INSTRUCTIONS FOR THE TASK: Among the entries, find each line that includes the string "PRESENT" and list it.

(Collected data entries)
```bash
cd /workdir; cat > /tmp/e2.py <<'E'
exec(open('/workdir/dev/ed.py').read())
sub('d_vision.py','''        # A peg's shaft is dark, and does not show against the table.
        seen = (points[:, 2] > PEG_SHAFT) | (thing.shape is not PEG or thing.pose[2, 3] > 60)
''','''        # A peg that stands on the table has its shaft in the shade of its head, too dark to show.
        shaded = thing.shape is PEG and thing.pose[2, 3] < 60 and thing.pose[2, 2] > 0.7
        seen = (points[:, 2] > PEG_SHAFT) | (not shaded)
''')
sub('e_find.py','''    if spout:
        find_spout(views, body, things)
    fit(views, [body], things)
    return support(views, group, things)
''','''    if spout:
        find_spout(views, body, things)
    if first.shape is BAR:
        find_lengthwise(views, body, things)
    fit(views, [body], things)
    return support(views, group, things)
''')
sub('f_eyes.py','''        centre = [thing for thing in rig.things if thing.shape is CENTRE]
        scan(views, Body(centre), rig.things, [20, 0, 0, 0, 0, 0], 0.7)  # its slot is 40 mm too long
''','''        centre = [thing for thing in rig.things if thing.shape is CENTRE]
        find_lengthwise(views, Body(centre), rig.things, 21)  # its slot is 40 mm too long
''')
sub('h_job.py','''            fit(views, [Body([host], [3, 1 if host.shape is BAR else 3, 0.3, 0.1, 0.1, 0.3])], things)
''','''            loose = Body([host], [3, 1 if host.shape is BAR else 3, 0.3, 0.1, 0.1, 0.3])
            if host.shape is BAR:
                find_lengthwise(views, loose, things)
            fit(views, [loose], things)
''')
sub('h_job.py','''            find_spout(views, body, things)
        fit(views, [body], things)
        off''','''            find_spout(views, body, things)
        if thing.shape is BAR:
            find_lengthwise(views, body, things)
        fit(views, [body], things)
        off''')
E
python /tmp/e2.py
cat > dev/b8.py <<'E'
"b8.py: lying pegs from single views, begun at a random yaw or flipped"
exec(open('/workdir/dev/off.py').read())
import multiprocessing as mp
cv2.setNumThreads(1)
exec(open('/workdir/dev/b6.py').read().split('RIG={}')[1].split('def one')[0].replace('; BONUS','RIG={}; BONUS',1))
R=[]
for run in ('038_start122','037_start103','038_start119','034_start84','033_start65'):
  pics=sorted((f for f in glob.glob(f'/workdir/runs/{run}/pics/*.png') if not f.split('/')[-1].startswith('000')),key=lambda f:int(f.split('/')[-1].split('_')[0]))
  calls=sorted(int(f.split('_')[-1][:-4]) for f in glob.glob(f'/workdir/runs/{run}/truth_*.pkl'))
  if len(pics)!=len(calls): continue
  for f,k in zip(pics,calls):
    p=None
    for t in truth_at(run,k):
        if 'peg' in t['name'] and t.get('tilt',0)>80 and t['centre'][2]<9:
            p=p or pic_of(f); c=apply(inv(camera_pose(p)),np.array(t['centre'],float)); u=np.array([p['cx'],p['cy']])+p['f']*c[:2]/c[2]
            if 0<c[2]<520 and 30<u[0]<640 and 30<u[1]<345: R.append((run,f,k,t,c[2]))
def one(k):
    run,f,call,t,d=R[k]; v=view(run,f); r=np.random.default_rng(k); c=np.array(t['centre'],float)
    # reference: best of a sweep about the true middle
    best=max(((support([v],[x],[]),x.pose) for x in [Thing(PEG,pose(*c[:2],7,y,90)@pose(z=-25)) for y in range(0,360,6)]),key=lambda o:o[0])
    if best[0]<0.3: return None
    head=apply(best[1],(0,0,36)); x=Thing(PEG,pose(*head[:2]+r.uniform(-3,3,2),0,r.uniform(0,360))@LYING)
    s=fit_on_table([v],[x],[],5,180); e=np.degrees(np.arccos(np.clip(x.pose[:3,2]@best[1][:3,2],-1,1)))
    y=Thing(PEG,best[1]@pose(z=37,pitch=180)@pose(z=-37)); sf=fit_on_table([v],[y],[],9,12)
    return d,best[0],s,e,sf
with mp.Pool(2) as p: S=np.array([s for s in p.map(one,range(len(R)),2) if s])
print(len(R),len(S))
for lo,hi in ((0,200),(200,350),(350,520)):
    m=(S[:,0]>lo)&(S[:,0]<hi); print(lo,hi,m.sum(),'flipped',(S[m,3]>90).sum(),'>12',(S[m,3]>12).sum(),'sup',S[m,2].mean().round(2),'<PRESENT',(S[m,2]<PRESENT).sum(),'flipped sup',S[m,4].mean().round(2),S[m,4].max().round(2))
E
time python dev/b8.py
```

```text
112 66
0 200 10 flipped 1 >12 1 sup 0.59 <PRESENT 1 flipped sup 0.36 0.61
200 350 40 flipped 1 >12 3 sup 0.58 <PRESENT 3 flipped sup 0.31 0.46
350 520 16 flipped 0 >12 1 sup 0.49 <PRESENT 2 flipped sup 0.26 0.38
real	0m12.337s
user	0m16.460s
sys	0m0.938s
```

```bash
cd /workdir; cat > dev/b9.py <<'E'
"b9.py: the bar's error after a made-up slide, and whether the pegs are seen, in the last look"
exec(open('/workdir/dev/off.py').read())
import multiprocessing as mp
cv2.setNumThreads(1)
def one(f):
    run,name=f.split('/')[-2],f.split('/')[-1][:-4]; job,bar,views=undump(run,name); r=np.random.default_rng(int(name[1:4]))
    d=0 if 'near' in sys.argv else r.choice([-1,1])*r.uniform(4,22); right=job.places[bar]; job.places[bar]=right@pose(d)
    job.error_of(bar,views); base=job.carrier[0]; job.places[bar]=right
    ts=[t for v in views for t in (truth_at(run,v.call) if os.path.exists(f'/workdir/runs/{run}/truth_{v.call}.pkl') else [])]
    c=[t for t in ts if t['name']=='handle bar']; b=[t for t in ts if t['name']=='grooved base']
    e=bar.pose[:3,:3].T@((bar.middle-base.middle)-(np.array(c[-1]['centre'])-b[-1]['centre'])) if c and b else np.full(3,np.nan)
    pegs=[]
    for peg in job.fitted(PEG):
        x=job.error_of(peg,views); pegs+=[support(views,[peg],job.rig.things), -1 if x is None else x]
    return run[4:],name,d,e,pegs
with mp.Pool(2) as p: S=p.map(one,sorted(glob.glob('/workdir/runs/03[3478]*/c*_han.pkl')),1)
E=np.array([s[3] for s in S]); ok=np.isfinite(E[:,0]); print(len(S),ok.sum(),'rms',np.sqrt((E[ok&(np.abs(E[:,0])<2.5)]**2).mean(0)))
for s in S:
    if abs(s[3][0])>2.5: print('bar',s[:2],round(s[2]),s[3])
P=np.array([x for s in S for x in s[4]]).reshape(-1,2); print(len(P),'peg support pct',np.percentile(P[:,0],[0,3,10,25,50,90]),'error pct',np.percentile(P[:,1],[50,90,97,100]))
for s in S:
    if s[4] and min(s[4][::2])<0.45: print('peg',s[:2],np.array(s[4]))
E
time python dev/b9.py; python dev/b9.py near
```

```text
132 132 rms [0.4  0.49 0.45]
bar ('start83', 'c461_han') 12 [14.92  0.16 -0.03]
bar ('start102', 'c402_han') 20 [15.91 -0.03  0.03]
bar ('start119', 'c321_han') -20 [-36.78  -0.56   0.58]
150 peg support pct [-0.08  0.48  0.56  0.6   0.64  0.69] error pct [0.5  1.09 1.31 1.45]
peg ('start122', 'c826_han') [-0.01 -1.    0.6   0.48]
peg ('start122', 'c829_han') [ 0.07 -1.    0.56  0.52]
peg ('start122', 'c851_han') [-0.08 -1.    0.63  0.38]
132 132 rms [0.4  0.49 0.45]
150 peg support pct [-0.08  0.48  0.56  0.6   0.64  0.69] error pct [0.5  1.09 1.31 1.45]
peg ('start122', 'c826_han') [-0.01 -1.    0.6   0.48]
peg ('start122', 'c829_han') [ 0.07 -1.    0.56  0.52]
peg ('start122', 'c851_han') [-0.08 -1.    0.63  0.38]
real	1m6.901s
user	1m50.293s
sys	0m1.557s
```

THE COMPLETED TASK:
    m=(S[:,0]>lo)&(S[:,0]<hi); print(lo,hi,m.sum(),'flipped',(S[m,3]>90).sum(),'>12',(S[m,3]>12).sum(),'sup',S[m,2].mean().round(2),'<PRESENT',(S[m,2]<PRESENT).sum(),'flipped sup',S[m,4].mean().round(2),S[m,4].max().round(2))
0 200 10 flipped 1 >12 1 sup 0.59 <PRESENT 1 flipped sup 0.36 0.61
200 350 40 flipped 1 >12 3 sup 0.58 <PRESENT 3 flipped sup 0.31 0.46
350 520 16 flipped 0 >12 1 sup 0.49 <PRESENT 2 flipped sup 0.26 0.38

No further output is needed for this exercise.